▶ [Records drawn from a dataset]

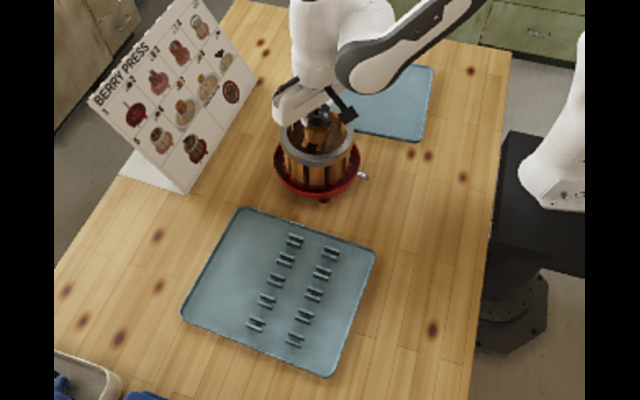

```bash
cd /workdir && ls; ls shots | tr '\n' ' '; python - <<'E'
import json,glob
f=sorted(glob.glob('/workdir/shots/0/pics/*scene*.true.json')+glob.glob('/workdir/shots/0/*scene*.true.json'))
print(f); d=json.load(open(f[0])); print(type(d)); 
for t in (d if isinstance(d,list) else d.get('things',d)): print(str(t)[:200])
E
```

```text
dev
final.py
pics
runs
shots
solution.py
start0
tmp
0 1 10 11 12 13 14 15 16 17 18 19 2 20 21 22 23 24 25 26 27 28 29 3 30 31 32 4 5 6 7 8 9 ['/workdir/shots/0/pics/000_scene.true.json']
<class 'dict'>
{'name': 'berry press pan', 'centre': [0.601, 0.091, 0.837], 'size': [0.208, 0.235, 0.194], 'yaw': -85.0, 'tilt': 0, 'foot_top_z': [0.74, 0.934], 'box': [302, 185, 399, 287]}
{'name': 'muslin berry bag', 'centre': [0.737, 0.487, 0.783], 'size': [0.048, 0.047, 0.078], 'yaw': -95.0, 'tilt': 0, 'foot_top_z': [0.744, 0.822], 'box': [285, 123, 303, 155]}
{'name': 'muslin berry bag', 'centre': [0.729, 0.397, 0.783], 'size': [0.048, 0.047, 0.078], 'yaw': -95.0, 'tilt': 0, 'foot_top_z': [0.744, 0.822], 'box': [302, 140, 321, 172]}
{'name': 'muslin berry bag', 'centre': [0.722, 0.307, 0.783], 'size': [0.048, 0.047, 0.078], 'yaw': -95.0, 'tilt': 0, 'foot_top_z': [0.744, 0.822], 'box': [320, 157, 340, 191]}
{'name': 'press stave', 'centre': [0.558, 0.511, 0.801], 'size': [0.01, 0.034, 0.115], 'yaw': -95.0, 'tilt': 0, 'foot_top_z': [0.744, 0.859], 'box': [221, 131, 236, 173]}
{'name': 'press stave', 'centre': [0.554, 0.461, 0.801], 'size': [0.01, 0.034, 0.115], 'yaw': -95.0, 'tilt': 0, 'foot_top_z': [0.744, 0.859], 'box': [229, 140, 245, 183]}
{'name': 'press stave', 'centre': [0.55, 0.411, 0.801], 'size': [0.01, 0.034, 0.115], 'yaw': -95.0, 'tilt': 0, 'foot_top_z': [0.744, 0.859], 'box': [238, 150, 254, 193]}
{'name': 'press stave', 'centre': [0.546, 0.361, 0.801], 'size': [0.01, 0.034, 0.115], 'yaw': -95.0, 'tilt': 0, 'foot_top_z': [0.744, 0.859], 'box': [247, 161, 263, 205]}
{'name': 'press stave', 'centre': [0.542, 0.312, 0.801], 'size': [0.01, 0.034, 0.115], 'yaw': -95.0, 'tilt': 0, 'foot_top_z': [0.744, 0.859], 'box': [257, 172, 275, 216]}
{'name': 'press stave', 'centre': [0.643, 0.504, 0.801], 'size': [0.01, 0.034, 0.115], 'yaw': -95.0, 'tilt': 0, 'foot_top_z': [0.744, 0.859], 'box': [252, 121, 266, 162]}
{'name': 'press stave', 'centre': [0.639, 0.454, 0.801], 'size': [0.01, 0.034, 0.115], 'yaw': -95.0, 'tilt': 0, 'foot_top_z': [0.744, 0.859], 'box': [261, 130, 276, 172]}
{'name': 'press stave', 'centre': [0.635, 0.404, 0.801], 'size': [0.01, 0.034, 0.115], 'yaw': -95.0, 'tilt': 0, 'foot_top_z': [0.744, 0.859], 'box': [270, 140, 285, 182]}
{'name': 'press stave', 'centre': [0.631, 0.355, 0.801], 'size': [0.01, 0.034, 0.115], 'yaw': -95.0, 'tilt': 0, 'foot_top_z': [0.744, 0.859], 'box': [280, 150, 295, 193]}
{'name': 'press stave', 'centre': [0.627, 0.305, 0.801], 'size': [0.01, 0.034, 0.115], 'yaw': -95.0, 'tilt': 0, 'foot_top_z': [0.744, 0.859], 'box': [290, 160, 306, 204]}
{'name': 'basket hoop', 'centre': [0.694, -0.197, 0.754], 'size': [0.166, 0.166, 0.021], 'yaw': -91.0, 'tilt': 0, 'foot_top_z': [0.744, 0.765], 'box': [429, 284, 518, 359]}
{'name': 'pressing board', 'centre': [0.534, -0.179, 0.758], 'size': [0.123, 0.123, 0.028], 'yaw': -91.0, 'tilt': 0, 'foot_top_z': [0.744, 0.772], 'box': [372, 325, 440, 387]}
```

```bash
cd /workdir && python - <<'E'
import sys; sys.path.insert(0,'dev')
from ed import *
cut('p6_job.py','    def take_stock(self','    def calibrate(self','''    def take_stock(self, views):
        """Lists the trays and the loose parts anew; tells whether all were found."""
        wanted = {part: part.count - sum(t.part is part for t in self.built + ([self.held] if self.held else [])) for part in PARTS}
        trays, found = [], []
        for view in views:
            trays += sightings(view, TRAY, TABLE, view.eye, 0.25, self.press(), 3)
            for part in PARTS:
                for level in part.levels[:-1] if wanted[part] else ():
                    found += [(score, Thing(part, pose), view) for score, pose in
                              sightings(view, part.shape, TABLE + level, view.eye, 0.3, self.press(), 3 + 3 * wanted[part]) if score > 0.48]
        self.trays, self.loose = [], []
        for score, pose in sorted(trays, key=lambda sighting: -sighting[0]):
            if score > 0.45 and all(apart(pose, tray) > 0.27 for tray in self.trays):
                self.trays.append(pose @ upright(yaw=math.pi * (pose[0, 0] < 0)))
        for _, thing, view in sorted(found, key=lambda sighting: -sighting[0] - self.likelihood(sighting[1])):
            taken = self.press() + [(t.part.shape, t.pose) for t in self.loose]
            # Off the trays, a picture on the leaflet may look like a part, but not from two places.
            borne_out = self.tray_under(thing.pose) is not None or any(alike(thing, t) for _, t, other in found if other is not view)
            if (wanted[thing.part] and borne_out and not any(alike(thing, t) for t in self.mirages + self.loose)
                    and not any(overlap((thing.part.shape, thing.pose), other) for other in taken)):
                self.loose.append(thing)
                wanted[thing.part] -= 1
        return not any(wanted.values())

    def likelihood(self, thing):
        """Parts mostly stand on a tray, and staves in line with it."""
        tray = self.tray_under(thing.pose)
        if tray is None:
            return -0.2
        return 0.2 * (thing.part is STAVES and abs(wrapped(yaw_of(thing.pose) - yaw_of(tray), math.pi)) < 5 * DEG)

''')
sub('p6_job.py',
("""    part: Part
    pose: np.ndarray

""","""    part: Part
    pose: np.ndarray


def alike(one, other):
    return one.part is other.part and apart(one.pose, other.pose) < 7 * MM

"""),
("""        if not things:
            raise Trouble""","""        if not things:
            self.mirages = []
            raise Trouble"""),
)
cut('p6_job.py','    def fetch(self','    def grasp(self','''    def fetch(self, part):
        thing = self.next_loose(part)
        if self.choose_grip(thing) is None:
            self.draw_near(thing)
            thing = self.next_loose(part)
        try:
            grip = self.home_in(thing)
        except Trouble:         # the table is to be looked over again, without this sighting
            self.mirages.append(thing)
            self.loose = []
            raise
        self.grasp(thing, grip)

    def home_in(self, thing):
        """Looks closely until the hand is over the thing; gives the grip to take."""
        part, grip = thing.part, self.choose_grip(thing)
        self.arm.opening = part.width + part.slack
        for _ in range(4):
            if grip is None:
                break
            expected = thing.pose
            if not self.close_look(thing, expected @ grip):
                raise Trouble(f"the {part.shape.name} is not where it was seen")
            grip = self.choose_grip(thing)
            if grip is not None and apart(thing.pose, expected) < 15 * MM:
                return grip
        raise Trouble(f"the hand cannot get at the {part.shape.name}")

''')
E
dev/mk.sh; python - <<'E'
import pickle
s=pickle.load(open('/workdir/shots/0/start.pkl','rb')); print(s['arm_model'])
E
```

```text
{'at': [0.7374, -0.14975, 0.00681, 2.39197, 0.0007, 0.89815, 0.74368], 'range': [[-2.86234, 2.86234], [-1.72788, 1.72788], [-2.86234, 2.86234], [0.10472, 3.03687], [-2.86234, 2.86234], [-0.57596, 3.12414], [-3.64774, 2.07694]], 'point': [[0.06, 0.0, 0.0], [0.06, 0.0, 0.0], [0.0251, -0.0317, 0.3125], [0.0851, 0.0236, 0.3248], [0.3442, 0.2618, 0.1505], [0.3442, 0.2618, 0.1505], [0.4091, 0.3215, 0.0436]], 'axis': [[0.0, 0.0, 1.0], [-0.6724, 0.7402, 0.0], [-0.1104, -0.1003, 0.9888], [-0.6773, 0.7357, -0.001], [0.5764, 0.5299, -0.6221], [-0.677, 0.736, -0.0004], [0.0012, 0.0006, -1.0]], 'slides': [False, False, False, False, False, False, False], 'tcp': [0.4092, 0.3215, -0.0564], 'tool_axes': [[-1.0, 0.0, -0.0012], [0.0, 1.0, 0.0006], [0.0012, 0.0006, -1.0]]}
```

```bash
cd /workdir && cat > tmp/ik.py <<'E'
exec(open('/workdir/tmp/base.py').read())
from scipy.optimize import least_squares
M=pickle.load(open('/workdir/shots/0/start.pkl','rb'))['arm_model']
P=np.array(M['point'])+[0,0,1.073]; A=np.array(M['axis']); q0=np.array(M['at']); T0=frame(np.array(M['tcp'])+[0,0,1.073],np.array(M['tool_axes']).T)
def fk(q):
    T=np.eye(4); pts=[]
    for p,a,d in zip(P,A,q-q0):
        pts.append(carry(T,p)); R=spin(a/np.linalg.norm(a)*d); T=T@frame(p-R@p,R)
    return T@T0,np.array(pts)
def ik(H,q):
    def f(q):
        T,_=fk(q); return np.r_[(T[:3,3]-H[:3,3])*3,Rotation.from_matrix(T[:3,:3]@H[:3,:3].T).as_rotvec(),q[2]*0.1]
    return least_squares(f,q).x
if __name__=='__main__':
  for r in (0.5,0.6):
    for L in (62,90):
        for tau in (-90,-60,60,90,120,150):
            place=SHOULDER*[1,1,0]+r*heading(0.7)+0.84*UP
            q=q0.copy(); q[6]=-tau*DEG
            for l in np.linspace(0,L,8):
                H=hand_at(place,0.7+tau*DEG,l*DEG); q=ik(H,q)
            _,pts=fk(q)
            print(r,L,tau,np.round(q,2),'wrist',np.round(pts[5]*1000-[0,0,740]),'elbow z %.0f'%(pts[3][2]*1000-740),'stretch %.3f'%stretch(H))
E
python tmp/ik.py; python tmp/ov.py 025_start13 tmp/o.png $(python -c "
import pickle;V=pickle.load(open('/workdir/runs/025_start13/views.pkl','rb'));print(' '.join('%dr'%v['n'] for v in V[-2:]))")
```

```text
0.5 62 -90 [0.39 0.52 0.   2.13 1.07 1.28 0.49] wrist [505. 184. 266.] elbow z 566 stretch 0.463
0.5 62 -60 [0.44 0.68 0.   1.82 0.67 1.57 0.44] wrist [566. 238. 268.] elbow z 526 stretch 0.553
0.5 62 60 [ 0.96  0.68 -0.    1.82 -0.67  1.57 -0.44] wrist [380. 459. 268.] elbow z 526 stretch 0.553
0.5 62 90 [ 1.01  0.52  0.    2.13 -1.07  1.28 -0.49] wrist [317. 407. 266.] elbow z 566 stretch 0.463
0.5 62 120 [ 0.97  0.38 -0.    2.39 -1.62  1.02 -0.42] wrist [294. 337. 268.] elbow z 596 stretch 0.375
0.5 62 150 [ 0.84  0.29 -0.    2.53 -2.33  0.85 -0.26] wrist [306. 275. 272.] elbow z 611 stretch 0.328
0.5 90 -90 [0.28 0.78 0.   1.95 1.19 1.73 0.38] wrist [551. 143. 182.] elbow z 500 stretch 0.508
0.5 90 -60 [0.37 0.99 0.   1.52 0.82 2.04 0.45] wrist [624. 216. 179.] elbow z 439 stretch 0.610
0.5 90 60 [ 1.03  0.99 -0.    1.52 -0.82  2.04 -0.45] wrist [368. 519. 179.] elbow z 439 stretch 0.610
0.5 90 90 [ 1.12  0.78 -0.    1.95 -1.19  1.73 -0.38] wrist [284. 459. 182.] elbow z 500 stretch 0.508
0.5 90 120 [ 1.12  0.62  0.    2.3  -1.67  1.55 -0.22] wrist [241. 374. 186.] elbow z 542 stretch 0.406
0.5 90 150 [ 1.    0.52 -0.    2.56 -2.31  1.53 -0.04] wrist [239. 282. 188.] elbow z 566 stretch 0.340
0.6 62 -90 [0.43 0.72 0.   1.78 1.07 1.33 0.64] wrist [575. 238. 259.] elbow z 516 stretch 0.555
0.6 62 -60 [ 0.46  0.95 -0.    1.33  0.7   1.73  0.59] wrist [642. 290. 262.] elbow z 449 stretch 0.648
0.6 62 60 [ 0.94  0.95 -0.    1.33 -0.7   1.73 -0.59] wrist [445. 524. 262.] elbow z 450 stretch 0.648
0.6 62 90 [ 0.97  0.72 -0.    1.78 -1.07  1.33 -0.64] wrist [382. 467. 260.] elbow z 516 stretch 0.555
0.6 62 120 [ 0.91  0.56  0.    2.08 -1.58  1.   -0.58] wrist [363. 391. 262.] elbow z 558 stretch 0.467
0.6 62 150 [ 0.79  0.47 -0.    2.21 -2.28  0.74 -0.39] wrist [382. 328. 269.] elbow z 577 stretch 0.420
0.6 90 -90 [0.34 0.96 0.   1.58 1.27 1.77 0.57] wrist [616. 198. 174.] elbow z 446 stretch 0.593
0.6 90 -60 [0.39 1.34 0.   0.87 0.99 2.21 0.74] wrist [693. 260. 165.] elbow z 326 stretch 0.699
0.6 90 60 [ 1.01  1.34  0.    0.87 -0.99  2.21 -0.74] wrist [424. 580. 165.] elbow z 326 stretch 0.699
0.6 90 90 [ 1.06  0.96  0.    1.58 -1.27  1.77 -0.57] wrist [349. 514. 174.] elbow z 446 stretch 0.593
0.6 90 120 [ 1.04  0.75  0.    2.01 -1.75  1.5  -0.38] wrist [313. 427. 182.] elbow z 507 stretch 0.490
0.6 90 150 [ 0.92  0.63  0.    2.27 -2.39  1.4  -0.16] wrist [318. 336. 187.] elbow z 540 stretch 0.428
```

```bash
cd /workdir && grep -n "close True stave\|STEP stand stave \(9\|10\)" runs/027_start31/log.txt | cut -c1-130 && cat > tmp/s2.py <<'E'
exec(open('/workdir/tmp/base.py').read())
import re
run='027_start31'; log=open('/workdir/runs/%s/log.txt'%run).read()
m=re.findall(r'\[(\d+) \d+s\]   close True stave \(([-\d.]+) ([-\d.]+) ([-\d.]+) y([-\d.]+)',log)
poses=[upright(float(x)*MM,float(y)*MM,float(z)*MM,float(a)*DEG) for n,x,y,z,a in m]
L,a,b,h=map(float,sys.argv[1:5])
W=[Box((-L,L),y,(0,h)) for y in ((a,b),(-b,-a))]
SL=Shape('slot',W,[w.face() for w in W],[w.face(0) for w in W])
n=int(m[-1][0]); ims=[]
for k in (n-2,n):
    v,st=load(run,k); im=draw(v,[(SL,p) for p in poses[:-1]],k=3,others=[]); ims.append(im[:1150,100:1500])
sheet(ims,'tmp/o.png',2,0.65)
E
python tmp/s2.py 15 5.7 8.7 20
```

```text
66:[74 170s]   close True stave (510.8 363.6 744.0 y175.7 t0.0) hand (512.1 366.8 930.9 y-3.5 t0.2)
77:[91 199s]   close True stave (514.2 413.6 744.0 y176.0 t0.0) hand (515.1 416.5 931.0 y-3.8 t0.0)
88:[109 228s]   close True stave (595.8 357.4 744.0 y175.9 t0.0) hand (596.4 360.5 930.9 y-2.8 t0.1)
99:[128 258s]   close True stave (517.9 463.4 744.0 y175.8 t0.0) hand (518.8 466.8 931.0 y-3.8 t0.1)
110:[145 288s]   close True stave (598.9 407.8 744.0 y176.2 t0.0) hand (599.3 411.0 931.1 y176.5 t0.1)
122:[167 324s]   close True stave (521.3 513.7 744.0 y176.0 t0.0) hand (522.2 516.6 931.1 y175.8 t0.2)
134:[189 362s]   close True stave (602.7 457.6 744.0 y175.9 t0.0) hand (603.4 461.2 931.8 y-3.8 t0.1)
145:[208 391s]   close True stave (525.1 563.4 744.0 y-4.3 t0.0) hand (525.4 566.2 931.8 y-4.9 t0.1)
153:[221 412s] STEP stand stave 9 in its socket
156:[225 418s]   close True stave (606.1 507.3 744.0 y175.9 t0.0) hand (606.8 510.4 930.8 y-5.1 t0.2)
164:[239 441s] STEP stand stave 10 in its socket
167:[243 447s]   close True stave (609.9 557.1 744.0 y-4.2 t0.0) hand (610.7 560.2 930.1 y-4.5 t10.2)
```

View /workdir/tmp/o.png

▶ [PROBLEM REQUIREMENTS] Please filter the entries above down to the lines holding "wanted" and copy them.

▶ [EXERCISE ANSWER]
        wanted = {part: part.count - sum(t.part is part for t in self.built + ([self.held] if self.held else [])) for part in PARTS}
                for level in part.levels[:-1] if wanted[part] else ():
                              sightings(view, part.shape, TABLE + level, view.eye, 0.3, self.press(), 3 + 3 * wanted[part]) if score > 0.48]
            if (wanted[thing.part] and borne_out and not any(alike(thing, t) for t in self.mirages + self.loose)
                wanted[thing.part] -= 1
        return not any(wanted.values())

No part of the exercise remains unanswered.